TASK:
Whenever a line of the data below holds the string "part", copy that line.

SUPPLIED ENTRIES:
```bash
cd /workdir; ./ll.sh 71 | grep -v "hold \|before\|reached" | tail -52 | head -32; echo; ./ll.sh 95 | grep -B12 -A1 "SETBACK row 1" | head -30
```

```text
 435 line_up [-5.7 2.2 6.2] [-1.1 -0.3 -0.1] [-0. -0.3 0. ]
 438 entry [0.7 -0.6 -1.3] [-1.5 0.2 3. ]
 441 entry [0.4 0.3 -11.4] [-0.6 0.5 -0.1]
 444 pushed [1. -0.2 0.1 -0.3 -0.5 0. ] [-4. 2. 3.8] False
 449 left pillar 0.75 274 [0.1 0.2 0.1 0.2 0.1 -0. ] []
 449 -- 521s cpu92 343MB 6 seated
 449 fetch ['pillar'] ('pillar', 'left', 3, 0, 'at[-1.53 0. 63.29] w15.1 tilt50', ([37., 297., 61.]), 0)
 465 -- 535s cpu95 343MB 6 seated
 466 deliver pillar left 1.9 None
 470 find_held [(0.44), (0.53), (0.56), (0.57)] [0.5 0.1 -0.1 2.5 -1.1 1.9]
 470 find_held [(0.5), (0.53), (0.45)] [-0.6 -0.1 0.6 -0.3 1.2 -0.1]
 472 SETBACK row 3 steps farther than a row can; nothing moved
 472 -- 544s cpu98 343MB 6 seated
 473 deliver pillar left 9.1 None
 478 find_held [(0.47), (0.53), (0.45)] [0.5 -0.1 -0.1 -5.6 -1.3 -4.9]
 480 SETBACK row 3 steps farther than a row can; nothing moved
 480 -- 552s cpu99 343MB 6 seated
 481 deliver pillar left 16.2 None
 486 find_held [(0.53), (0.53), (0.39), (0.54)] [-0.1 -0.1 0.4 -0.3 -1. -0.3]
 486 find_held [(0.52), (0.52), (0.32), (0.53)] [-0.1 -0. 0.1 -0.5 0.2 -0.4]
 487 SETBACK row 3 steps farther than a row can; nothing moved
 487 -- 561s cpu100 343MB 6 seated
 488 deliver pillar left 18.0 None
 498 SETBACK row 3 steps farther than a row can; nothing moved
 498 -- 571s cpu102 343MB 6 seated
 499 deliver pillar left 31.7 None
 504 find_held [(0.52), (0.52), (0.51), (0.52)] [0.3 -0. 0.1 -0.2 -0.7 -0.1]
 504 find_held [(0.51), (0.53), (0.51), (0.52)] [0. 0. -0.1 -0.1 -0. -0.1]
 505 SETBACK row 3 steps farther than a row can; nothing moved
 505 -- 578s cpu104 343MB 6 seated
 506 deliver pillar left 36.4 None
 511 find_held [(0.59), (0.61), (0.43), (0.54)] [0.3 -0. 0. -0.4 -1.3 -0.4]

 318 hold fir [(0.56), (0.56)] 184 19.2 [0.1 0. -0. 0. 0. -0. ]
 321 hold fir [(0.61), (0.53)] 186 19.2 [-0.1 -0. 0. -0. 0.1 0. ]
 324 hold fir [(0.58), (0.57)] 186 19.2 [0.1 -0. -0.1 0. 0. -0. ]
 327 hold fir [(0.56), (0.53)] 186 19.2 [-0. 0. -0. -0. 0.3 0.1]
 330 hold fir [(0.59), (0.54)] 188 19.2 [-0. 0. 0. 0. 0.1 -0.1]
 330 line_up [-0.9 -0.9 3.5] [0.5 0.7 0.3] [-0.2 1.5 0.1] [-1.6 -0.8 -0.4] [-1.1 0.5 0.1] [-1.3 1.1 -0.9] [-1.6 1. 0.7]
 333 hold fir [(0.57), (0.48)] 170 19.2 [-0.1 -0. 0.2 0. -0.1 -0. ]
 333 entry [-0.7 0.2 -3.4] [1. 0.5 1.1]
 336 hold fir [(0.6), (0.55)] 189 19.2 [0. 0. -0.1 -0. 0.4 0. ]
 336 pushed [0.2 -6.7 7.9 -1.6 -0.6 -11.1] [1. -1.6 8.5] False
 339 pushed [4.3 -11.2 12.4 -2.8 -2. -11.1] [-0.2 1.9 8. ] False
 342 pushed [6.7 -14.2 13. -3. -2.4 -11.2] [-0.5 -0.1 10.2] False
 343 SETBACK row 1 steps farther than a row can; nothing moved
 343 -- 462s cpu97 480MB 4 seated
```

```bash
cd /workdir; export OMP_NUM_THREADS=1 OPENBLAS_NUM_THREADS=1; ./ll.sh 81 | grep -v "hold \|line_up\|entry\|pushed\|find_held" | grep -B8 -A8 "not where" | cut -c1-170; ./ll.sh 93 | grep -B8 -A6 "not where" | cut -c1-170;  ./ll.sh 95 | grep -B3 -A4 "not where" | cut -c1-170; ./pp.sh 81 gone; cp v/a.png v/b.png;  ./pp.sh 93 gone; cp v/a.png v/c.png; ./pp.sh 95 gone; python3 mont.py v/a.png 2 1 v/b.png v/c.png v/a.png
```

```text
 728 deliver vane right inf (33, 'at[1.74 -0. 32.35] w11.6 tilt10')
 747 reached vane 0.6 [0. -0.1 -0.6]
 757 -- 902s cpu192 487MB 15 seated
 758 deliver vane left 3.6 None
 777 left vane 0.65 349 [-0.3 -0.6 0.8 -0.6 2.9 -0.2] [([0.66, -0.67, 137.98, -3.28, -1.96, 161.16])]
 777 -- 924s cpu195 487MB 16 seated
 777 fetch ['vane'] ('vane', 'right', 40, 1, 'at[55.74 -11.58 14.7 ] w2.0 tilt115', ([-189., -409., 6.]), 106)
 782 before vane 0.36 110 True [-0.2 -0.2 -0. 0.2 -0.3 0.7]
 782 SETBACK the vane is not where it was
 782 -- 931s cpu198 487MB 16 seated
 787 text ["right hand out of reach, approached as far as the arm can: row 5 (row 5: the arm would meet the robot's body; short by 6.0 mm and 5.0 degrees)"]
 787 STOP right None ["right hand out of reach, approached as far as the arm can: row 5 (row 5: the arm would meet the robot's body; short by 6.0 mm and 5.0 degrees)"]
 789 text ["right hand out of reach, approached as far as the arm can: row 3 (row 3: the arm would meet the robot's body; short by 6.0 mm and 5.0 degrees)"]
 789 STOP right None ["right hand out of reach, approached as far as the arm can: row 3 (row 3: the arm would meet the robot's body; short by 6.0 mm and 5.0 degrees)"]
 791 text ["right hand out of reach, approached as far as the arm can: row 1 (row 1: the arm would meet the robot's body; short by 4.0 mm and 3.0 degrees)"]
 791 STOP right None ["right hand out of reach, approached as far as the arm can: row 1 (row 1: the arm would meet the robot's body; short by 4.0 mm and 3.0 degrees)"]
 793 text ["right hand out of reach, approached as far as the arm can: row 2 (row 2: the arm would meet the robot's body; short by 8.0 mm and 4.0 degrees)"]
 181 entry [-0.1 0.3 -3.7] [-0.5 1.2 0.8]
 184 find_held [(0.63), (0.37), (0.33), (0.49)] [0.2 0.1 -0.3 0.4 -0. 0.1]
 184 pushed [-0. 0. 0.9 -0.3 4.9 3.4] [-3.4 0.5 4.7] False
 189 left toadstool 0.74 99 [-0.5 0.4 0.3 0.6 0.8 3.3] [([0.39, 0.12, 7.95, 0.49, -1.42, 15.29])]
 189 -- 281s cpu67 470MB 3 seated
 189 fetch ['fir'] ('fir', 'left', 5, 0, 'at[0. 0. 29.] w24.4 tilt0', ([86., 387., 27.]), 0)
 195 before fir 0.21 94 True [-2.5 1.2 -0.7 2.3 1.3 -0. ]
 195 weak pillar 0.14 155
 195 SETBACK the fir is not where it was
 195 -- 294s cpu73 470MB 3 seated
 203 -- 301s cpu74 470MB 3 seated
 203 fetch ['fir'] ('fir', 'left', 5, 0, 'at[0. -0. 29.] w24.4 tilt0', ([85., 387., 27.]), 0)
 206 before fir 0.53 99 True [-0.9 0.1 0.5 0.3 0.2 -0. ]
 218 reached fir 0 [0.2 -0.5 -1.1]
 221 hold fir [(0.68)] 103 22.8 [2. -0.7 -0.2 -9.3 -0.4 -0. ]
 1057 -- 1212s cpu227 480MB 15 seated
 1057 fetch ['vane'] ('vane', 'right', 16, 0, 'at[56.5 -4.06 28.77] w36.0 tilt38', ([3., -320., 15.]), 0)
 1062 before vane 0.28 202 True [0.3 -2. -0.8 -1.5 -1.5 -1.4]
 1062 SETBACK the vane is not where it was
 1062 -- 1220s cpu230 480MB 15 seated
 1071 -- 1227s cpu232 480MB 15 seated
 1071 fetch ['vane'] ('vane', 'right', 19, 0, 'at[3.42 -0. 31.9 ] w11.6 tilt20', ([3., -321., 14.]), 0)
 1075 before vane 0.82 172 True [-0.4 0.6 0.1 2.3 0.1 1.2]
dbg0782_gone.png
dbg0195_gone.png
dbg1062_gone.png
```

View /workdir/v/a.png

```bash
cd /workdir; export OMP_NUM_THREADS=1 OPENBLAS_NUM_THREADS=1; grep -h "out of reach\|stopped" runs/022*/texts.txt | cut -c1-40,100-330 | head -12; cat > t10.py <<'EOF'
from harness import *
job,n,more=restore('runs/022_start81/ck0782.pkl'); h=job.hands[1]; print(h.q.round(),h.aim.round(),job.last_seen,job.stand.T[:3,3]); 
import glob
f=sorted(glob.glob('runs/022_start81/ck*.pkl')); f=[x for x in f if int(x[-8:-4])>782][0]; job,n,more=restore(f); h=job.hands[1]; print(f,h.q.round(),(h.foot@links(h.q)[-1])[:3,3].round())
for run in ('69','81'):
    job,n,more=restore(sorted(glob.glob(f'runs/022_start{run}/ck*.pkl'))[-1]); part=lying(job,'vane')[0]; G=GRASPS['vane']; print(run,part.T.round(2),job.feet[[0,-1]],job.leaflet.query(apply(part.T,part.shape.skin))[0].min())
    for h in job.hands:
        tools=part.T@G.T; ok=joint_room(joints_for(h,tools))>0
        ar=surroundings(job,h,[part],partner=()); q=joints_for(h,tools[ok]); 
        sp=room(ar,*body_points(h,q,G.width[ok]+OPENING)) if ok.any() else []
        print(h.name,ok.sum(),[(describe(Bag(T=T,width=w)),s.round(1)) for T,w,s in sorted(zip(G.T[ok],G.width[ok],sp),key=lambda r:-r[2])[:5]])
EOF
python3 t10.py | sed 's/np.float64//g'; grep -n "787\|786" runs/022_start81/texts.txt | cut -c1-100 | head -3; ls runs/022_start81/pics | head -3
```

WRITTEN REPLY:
    job,n,more=restore(sorted(glob.glob(f'runs/022_start{run}/ck*.pkl'))[-1]); part=lying(job,'vane')[0]; G=GRASPS['vane']; print(run,part.T.round(2),job.feet[[0,-1]],job.leaflet.query(apply(part.T,part.shape.skin))[0].min())
        tools=part.T@G.T; ok=joint_room(joints_for(h,tools))>0
        ar=surroundings(job,h,[part],partner=()); q=joints_for(h,tools[ok]); 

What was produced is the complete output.